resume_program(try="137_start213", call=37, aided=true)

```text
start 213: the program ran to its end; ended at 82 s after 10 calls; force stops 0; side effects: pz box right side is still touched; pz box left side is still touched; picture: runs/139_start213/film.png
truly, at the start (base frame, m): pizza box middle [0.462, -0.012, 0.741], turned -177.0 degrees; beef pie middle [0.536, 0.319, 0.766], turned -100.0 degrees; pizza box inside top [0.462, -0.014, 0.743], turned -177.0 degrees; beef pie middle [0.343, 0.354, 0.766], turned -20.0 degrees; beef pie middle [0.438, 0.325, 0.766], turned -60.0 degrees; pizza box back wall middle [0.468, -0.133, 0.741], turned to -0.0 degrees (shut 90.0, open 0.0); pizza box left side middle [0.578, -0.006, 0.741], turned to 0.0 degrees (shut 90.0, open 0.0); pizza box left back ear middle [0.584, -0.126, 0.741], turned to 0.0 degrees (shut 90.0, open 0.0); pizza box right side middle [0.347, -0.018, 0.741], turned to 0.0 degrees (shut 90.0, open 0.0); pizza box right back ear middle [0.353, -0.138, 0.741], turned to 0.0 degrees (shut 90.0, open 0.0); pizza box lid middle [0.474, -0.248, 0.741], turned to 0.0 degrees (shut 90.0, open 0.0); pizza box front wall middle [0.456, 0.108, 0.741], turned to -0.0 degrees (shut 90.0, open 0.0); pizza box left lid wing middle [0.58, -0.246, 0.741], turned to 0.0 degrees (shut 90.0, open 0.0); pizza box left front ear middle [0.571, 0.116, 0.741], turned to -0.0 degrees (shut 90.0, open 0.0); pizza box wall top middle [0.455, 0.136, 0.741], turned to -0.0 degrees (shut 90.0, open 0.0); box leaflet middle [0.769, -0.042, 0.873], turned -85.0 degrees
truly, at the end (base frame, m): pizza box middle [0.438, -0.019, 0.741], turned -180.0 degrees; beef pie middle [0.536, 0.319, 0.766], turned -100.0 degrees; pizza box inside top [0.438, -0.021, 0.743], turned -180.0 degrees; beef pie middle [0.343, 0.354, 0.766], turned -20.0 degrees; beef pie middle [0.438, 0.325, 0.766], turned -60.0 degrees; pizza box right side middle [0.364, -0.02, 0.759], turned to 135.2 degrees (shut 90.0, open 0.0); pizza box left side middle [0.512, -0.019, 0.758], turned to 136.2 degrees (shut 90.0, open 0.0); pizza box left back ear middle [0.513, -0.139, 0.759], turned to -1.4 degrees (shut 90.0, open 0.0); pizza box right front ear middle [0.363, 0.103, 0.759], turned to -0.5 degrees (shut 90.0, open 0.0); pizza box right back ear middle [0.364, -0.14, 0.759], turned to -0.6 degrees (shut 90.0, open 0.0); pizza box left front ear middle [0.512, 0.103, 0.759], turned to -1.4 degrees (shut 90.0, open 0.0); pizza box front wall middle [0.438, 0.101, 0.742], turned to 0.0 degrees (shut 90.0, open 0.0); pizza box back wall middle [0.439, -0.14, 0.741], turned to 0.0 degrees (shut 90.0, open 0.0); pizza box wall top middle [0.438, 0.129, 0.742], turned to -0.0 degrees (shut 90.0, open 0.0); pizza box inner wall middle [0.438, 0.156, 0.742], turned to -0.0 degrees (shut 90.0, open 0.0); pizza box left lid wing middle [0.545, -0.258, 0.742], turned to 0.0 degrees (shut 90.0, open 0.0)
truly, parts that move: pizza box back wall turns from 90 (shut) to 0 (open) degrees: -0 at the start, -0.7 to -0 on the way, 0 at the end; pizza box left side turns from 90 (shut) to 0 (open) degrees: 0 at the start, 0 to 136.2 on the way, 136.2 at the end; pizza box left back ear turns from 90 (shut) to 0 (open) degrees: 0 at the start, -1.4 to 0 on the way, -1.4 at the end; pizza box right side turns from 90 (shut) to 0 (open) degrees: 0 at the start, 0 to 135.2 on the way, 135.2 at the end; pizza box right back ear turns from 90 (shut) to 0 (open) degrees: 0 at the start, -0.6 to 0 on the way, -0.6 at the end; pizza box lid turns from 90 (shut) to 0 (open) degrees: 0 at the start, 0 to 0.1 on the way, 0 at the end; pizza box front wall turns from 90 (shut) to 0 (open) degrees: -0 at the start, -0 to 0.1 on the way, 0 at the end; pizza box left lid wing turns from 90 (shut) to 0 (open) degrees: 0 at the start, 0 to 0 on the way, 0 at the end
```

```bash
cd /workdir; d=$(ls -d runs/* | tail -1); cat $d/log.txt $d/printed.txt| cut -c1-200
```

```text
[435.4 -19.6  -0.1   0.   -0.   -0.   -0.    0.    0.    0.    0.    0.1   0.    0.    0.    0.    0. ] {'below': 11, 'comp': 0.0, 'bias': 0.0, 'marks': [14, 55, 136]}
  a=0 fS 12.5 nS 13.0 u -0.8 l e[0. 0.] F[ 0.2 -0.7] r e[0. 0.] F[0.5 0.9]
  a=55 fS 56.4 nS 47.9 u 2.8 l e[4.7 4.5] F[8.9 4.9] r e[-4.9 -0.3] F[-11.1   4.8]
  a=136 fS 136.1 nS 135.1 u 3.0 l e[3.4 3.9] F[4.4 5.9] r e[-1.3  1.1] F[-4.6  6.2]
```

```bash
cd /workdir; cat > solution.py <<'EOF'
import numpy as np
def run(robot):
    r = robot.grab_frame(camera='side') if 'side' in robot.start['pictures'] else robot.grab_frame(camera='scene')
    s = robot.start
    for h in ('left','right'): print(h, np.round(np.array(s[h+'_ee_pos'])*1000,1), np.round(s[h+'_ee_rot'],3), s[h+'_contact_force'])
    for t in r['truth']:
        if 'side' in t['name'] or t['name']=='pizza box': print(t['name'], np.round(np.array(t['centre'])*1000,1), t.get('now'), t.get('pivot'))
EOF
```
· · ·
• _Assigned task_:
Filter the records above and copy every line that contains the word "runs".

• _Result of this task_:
start 213: the program ran to its end; ended at 82 s after 10 calls; force stops 0; side effects: pz box right side is still touched; pz box left side is still touched; picture: runs/139_start213/film.png
cd /workdir; d=$(ls -d runs/* | tail -1); cat $d/log.txt $d/printed.txt| cut -c1-200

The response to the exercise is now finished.